Australia, Aussie, Australian - Where to go, what to do, when to go.

Sydney, New South Wales

For the second consecutive year Sydney has been voted the world's best city by the international "Travel & Leisure Magazine". It scored an 87 per cent approval rating among travellers and tourist industry workers. It was ahead of Florence (83.3%), Rome (82.8%), and San Francisco (82.2%).
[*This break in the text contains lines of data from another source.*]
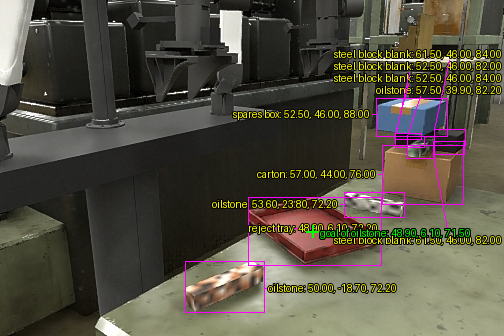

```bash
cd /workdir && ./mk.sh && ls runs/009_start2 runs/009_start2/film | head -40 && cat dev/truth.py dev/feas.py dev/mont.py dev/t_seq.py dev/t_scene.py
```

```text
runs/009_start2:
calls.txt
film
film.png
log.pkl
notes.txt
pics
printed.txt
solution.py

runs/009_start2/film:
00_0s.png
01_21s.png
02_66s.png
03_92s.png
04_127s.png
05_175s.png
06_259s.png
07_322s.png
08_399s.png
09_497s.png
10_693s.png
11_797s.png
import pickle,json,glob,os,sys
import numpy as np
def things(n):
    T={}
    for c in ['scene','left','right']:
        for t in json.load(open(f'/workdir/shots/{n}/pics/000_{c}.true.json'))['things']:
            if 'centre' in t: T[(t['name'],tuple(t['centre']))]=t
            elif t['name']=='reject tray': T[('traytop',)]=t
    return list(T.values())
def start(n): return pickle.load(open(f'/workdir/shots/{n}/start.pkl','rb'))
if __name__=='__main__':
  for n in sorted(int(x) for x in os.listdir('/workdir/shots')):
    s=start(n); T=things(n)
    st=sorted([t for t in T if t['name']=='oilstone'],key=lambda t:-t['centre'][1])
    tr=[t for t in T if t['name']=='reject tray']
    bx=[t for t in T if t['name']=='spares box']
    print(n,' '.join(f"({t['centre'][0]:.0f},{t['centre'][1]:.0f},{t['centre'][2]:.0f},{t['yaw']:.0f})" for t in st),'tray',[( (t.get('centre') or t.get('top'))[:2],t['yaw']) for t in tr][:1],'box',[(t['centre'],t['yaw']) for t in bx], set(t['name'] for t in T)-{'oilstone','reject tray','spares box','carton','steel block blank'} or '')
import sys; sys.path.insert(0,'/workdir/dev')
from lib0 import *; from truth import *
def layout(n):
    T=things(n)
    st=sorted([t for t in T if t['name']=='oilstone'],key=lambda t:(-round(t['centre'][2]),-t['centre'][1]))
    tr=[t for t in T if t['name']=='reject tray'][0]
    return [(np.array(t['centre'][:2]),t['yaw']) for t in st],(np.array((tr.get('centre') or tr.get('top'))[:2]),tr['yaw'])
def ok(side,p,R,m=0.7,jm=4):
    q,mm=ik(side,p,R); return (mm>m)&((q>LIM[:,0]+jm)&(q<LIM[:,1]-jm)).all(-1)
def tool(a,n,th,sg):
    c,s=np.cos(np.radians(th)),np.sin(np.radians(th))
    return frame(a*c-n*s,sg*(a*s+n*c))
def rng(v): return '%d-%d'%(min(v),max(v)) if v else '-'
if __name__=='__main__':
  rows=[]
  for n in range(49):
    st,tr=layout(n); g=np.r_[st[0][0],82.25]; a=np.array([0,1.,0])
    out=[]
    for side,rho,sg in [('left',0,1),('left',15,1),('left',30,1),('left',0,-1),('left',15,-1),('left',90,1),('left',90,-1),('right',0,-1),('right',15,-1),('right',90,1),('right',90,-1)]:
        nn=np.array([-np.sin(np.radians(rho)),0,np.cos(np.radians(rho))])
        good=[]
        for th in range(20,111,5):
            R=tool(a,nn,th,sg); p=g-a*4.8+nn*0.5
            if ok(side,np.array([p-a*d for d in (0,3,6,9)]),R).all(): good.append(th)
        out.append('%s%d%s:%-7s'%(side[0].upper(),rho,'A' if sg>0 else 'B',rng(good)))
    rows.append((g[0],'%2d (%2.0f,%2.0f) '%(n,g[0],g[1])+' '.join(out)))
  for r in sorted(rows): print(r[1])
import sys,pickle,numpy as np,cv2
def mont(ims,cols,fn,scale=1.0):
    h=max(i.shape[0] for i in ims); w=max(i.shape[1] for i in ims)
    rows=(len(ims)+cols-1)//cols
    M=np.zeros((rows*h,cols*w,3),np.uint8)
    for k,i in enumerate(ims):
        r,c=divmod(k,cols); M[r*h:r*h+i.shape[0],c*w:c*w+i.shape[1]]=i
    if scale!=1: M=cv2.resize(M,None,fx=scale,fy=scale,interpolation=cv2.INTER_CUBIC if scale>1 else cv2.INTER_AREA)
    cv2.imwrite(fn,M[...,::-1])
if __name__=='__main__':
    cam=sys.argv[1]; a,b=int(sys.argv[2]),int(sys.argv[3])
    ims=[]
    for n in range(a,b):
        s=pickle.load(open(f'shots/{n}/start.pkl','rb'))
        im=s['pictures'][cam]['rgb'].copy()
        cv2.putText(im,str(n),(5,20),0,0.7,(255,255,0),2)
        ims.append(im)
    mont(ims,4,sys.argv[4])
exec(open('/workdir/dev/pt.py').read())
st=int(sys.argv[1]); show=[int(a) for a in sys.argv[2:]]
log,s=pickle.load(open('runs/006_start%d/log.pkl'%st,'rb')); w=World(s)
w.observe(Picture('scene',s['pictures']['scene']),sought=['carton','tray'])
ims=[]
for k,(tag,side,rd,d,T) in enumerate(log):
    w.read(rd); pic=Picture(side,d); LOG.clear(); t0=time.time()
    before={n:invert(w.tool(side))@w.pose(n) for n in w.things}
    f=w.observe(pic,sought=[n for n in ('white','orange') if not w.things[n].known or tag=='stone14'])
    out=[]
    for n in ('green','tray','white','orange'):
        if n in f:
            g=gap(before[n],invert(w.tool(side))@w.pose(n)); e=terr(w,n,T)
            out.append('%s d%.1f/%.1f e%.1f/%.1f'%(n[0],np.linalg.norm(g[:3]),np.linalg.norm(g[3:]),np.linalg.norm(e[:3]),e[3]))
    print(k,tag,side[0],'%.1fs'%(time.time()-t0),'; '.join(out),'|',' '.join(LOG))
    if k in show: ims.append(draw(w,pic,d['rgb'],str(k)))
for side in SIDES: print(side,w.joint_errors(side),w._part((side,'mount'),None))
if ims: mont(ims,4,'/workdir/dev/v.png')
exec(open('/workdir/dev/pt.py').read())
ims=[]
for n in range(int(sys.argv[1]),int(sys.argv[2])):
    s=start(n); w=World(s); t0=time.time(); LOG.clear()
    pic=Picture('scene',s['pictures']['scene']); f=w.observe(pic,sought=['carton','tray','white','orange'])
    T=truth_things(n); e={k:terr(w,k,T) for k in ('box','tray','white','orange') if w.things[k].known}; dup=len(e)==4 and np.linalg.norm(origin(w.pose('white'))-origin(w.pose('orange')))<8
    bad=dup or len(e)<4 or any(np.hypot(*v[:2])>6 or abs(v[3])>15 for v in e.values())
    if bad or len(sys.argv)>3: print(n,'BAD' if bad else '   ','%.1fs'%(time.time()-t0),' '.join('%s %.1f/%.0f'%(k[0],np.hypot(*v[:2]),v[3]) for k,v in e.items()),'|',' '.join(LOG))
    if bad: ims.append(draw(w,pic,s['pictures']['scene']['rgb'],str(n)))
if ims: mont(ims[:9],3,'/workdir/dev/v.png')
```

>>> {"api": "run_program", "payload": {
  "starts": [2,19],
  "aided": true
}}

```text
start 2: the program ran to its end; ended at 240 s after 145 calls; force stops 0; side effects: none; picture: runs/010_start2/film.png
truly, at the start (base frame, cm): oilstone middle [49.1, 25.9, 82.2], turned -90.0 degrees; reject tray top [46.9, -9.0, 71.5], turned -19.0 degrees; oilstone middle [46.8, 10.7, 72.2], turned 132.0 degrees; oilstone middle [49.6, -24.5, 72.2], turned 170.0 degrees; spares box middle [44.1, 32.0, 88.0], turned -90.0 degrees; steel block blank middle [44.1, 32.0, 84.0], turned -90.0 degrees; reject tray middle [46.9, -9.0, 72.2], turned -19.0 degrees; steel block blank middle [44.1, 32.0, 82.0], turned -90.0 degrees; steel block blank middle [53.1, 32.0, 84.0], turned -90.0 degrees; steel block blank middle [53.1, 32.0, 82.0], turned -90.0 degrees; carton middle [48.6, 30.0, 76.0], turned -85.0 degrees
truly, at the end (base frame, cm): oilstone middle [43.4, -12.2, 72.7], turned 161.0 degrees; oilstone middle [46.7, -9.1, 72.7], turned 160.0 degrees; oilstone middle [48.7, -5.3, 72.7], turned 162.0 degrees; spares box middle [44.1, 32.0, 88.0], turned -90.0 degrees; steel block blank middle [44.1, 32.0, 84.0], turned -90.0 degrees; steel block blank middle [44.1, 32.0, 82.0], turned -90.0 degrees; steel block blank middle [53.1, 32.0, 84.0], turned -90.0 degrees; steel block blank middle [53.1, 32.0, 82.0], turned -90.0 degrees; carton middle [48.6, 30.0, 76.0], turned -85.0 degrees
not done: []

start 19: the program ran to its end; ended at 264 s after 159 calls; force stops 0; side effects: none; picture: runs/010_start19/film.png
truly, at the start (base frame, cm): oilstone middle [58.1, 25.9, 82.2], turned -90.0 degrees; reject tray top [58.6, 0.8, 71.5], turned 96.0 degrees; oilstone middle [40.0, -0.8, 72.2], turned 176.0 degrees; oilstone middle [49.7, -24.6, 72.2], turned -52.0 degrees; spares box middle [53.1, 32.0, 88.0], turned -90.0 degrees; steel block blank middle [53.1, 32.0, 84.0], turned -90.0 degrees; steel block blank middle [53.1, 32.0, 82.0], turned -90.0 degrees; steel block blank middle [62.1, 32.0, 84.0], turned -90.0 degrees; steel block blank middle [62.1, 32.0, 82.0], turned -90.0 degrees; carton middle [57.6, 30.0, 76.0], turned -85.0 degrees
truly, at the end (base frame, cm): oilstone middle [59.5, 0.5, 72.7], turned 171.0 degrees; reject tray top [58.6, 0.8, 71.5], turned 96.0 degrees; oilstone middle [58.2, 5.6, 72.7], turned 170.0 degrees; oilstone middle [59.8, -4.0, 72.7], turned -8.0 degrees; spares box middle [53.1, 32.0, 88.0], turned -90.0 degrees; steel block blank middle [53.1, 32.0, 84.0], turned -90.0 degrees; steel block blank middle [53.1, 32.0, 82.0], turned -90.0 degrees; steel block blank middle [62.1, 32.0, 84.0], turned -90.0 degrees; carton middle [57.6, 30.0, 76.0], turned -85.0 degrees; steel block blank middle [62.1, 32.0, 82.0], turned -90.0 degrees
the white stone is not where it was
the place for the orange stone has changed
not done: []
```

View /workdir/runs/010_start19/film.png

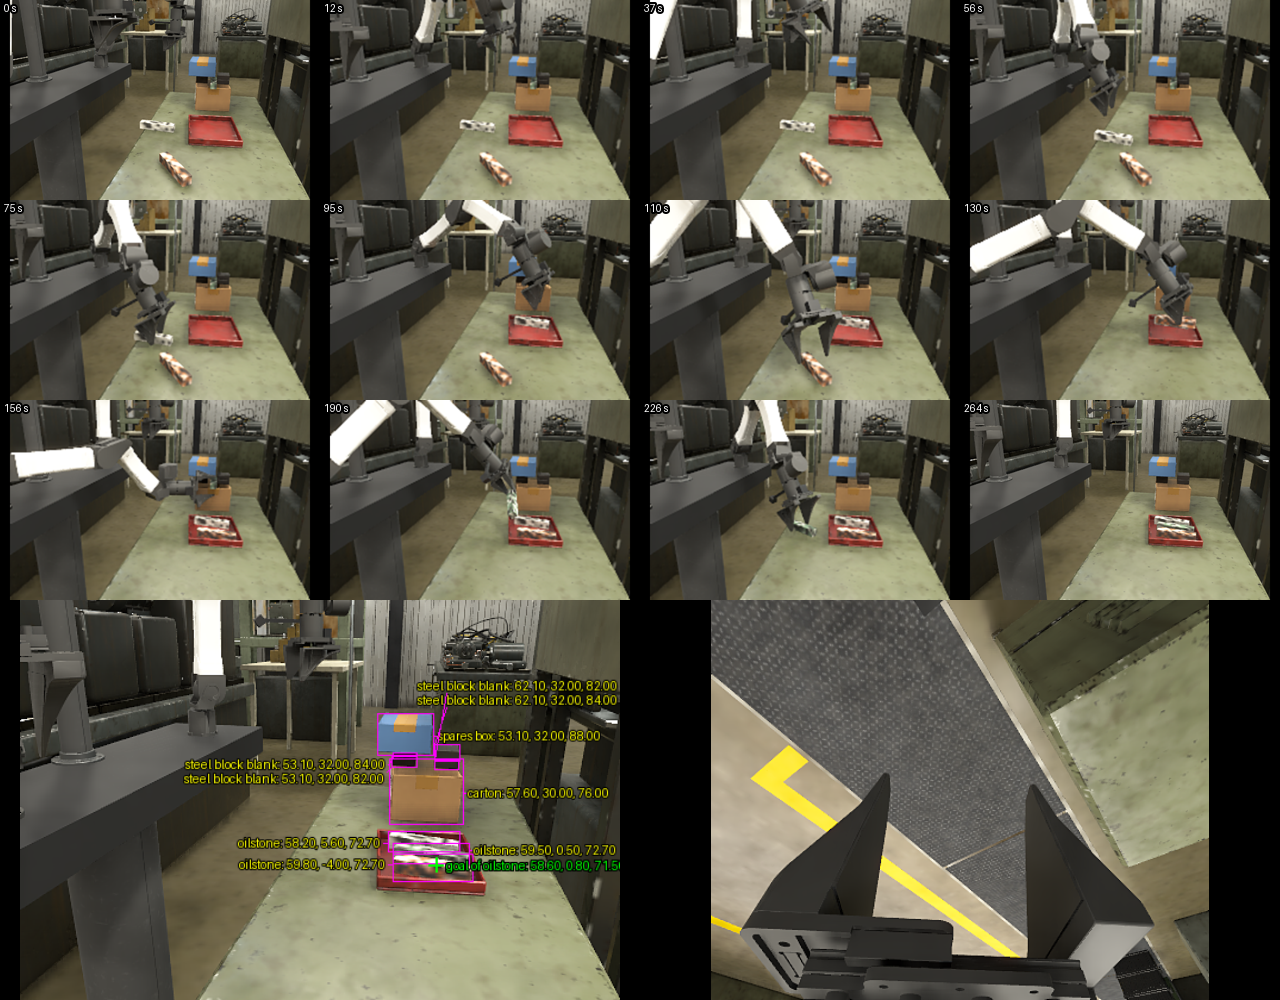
In 1901 the Sydney Harbour Trust resumed hundreds of properties in The Rocks and Millers Point. While public health was a convenient excuse for resumptions, the need for a harbour bridge may also have motivated the authorities. Green Bans in the 1970s on the redevelopment of The Rocks helped preserve this historic area which is now a major tourist attraction. The Rocks area has been under the control of the Sydney Cove Redevelopment Authority since 1970 and the Sydney Harbour Foreshore Authority since 1999.

Melbourne, Victoria

Melbourne is the capital and largest city of the state of Victoria, and the second largest city in Australia, with a population of 3,366,542 (census 2001). The city's name is pronounced "MEL-buhn" . The city's motto is the Latin "Vires acquirit eundo" which means "we gather strength as we go". Melbourne has twice ranked first in a survey by The Economist of "The World's Most Livable Cities", once in 2002, and again in 2004.

Brisbane, Queensland

Brisbane is the capital of Queensland, Australia. It has a population of over 1.6 million people and is Australia’s third largest city after Sydney and Melbourne. Queensland is Australia's second largest state, covering 1,722,000 km2 and the third most populous with more than 3,000,000 inhabitants - 17 per cent of the nation's people. It occupies 22.5 per cent of the continent in the north-east and has boundaries with New South Wales, South Australia and the Northern Territory. It is bounded by the Gulf of Carpentaria, Torres Strait and the Coral Sea in the north, and the South Pacific Ocean in the east. The total coastline is 7400 km.

Hobart, Tasmania

Hobart is Australia's southernmost capital city. The fact that it is also the smallest is the key to its particular charm. A riverside city with a busy harbour, its mountain backdrop offers fine views over the beautiful Georgian buildings, numerous parks and compact suburbs below. The city's conservative and provincial reputation among some mainlanders is undeserved. Hobart town has a thriving arts and crafts scene and a real sense of history, and for walking, eating and just soaking in the atmosphere it can't be bettered.

Adelaide, South Australia

The banks feature walking and cycling paths, in fact the Torrens River has a dedicated cycle and walking track that makes it possible to ride or walk from the North Eastern Suburbs all the way to Henley Beach. Adelaide in March is a month of great entertainment as it was host to "The Adelaide Festival of Arts" and "The Adelaide Fringe Festival" not to mention Womadelaide. There is also some racing car from the 18th to the 22nd of March in the form of "The Clipsal 500", a four day touring car race event, featuring a 500 kilometre race for modified fire belching V8 production cars around the streets and parklands of Adelaide on the world’s best street circuit.

Darwin, Northern Territory

It took a long time to decide on Darwin as the site for the region's centre, and even after the city was established, growth was slow and troubled. Early attempts to settle the Top End were mainly due to British fears that the French or Dutch might get a foothold in Australia. Between 1824 and 1829 Fort Dundas on Melville Island and Fort Wellington on the Coburg Peninsula, 200km (124mi) northeast of Darwin, were settled and then abandoned. By 1974, Darwin was a growing settlement with a population of 48,000 that was developing new suburbs. Early on Christmas morning of that year, Cyclone Tracy passed over Darwin, killing 69 people in six hours (including 16 at sea) and flattening the city.

Canberra, Australian Capital Territory

The Australian Government took possession of land from New South Wales (NSW) in 1911 to form the Australian Capital Territory (ACT) as the site for the Australian national capital. That capital, Canberra, lies between Sydney, 307km north-east, and Melbourne 655km south-west. The majority of the population live and work in Canberra. A second territory, at Jervis Bay, was acquired from NSW in 1915. This transfer was in accordance with the Seat of Government Acceptance Act 1908 which stated that the seat of government (ACT) should have access to the sea. The Jervis Bay territory was to be that access.

Perth, Western Australia

WA's capital, Perth, is located on the western edge of the Australian continent. Summer starts in December and winter starts in June. Perth City is at the edge of the Swan River, which links via the Port/City of Fremantle, to the Indian Ocean. It is a lovely, vibrant city with a relaxed lifestyle. Perth and Western Australia boast some of the best beaches in the world and exciting fishing spots off the coast.